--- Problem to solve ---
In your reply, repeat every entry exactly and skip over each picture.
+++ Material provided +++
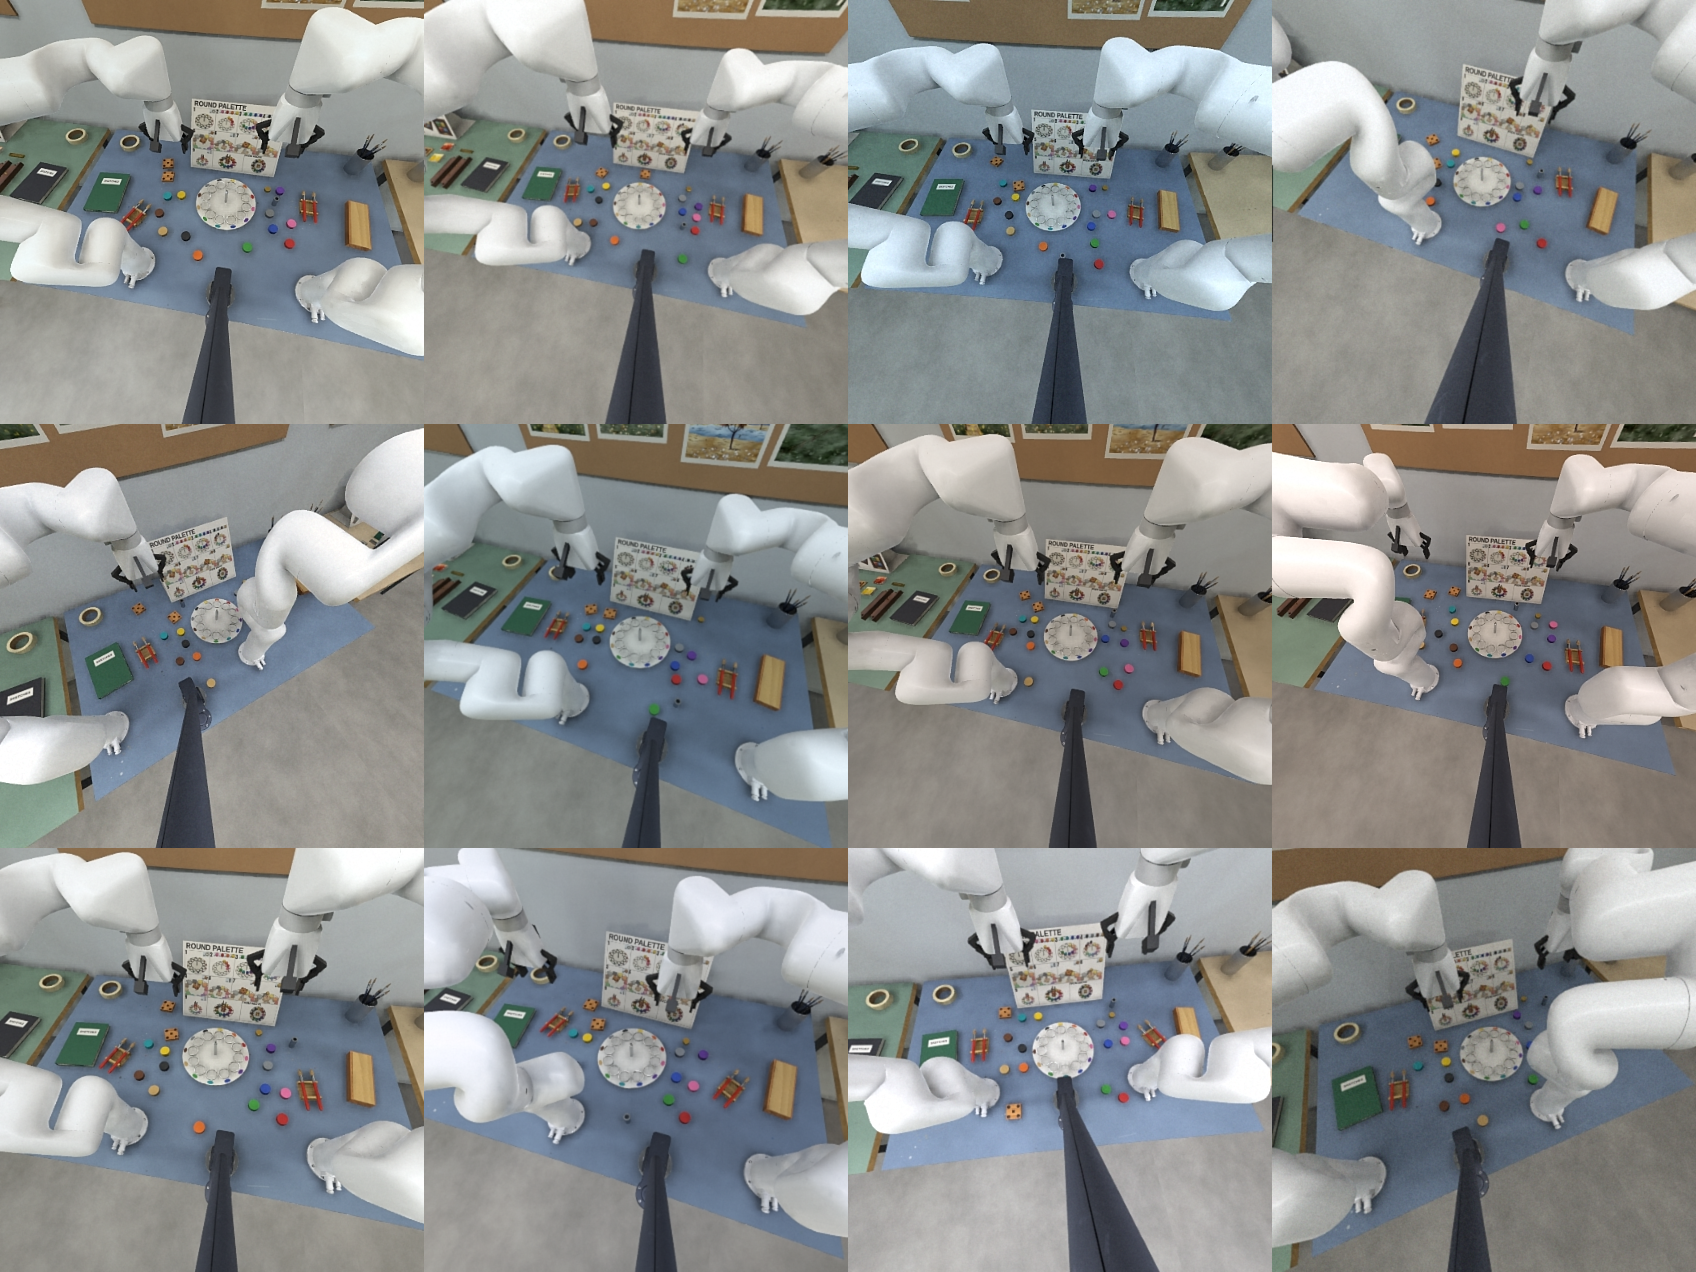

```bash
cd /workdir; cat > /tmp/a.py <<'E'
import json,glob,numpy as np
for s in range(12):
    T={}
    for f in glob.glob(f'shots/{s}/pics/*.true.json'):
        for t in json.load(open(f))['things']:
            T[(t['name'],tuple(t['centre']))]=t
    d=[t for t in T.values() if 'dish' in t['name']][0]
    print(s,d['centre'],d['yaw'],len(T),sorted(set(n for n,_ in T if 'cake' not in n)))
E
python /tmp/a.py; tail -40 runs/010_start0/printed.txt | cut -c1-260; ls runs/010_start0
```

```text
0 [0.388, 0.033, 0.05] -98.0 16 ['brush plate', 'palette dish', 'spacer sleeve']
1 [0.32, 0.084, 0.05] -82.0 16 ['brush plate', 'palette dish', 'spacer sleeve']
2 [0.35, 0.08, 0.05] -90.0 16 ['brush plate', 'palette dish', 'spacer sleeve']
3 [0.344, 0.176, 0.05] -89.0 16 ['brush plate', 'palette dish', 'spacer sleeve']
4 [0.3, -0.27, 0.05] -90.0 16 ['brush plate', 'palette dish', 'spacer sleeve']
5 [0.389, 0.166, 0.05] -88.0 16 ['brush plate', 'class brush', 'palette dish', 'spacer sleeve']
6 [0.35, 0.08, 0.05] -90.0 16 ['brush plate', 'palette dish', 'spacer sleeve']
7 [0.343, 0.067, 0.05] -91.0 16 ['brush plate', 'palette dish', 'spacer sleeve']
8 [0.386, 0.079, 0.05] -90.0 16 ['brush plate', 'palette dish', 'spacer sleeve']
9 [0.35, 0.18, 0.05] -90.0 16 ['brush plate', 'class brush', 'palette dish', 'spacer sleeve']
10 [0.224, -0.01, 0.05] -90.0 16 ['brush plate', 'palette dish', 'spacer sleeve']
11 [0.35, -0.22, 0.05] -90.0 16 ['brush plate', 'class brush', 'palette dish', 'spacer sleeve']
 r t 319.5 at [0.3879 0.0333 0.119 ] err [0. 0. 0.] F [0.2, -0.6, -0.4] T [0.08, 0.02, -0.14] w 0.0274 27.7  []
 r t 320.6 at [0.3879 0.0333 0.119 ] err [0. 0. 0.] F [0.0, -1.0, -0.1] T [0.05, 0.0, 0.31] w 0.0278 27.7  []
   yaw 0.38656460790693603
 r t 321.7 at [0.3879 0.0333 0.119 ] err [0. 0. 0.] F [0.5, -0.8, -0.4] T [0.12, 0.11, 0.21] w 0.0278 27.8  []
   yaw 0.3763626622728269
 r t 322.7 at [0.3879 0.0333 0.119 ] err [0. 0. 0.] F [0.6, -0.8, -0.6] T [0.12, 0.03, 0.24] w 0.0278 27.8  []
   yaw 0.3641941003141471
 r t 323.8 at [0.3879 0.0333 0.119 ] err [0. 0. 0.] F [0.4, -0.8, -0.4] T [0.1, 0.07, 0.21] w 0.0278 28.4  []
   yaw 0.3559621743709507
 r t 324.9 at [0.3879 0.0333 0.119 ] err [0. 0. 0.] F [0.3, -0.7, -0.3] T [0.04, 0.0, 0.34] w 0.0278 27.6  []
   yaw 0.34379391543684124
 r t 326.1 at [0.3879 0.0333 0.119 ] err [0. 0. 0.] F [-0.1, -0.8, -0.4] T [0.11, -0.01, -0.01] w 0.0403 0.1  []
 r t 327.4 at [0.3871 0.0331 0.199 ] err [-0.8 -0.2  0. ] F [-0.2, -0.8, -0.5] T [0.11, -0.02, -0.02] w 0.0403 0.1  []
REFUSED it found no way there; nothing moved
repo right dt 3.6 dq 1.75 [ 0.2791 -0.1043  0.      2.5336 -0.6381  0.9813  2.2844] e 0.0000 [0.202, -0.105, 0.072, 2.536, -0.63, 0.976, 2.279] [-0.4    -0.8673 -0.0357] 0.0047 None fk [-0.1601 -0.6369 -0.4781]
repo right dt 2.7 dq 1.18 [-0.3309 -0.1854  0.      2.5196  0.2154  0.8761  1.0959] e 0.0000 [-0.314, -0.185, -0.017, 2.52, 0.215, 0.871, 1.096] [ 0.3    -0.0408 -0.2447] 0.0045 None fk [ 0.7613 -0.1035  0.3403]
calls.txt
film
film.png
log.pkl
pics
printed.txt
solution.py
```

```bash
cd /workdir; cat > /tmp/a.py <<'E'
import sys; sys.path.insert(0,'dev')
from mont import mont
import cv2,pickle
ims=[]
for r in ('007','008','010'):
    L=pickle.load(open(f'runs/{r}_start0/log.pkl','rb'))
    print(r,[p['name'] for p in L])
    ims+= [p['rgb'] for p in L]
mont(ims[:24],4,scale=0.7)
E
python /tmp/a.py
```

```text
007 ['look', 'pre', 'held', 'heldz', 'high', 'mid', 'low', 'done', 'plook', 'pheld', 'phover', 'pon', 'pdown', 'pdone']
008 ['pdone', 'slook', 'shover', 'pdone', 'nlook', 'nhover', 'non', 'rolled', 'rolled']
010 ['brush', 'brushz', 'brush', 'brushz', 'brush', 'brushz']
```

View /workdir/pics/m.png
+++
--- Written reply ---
```bash
cd /workdir; cat > /tmp/a.py <<'E'
import json,glob,numpy as np
for s in range(12):
    T={}
    for f in glob.glob(f'shots/{s}/pics/*.true.json'):
        for t in json.load(open(f))['things']:
            T[(t['name'],tuple(t['centre']))]=t
    d=[t for t in T.values() if 'dish' in t['name']][0]
    print(s,d['centre'],d['yaw'],len(T),sorted(set(n for n,_ in T if 'cake' not in n)))
E
python /tmp/a.py; tail -40 runs/010_start0/printed.txt | cut -c1-260; ls runs/010_start0
```

```text
0 [0.388, 0.033, 0.05] -98.0 16 ['brush plate', 'palette dish', 'spacer sleeve']
1 [0.32, 0.084, 0.05] -82.0 16 ['brush plate', 'palette dish', 'spacer sleeve']
2 [0.35, 0.08, 0.05] -90.0 16 ['brush plate', 'palette dish', 'spacer sleeve']
3 [0.344, 0.176, 0.05] -89.0 16 ['brush plate', 'palette dish', 'spacer sleeve']
4 [0.3, -0.27, 0.05] -90.0 16 ['brush plate', 'palette dish', 'spacer sleeve']
5 [0.389, 0.166, 0.05] -88.0 16 ['brush plate', 'class brush', 'palette dish', 'spacer sleeve']
6 [0.35, 0.08, 0.05] -90.0 16 ['brush plate', 'palette dish', 'spacer sleeve']
7 [0.343, 0.067, 0.05] -91.0 16 ['brush plate', 'palette dish', 'spacer sleeve']
8 [0.386, 0.079, 0.05] -90.0 16 ['brush plate', 'palette dish', 'spacer sleeve']
9 [0.35, 0.18, 0.05] -90.0 16 ['brush plate', 'class brush', 'palette dish', 'spacer sleeve']
10 [0.224, -0.01, 0.05] -90.0 16 ['brush plate', 'palette dish', 'spacer sleeve']
11 [0.35, -0.22, 0.05] -90.0 16 ['brush plate', 'class brush', 'palette dish', 'spacer sleeve']
 r t 319.5 at [0.3879 0.0333 0.119 ] err [0. 0. 0.] F [0.2, -0.6, -0.4] T [0.08, 0.02, -0.14] w 0.0274 27.7  []
 r t 320.6 at [0.3879 0.0333 0.119 ] err [0. 0. 0.] F [0.0, -1.0, -0.1] T [0.05, 0.0, 0.31] w 0.0278 27.7  []
   yaw 0.38656460790693603
 r t 321.7 at [0.3879 0.0333 0.119 ] err [0. 0. 0.] F [0.5, -0.8, -0.4] T [0.12, 0.11, 0.21] w 0.0278 27.8  []
   yaw 0.3763626622728269
 r t 322.7 at [0.3879 0.0333 0.119 ] err [0. 0. 0.] F [0.6, -0.8, -0.6] T [0.12, 0.03, 0.24] w 0.0278 27.8  []
   yaw 0.3641941003141471
 r t 323.8 at [0.3879 0.0333 0.119 ] err [0. 0. 0.] F [0.4, -0.8, -0.4] T [0.1, 0.07, 0.21] w 0.0278 28.4  []
   yaw 0.3559621743709507
 r t 324.9 at [0.3879 0.0333 0.119 ] err [0. 0. 0.] F [0.3, -0.7, -0.3] T [0.04, 0.0, 0.34] w 0.0278 27.6  []
   yaw 0.34379391543684124
 r t 326.1 at [0.3879 0.0333 0.119 ] err [0. 0. 0.] F [-0.1, -0.8, -0.4] T [0.11, -0.01, -0.01] w 0.0403 0.1  []
 r t 327.4 at [0.3871 0.0331 0.199 ] err [-0.8 -0.2  0. ] F [-0.2, -0.8, -0.5] T [0.11, -0.02, -0.02] w 0.0403 0.1  []
REFUSED it found no way there; nothing moved
repo right dt 3.6 dq 1.75 [ 0.2791 -0.1043  0.      2.5336 -0.6381  0.9813  2.2844] e 0.0000 [0.202, -0.105, 0.072, 2.536, -0.63, 0.976, 2.279] [-0.4    -0.8673 -0.0357] 0.0047 None fk [-0.1601 -0.6369 -0.4781]
repo right dt 2.7 dq 1.18 [-0.3309 -0.1854  0.      2.5196  0.2154  0.8761  1.0959] e 0.0000 [-0.314, -0.185, -0.017, 2.52, 0.215, 0.871, 1.096] [ 0.3    -0.0408 -0.2447] 0.0045 None fk [ 0.7613 -0.1035  0.3403]
calls.txt
film
film.png
log.pkl
pics
printed.txt
solution.py
```

```bash
cd /workdir; cat > /tmp/a.py <<'E'
import sys; sys.path.insert(0,'dev')
from mont import mont
import cv2,pickle
ims=[]
for r in ('007','008','010'):
    L=pickle.load(open(f'runs/{r}_start0/log.pkl','rb'))
    print(r,[p['name'] for p in L])
    ims+= [p['rgb'] for p in L]
mont(ims[:24],4,scale=0.7)
E
python /tmp/a.py
```

```text
007 ['look', 'pre', 'held', 'heldz', 'high', 'mid', 'low', 'done', 'plook', 'pheld', 'phover', 'pon', 'pdown', 'pdone']
008 ['pdone', 'slook', 'shover', 'pdone', 'nlook', 'nhover', 'non', 'rolled', 'rolled']
010 ['brush', 'brushz', 'brush', 'brushz', 'brush', 'brushz']
```

View /workdir/pics/m.png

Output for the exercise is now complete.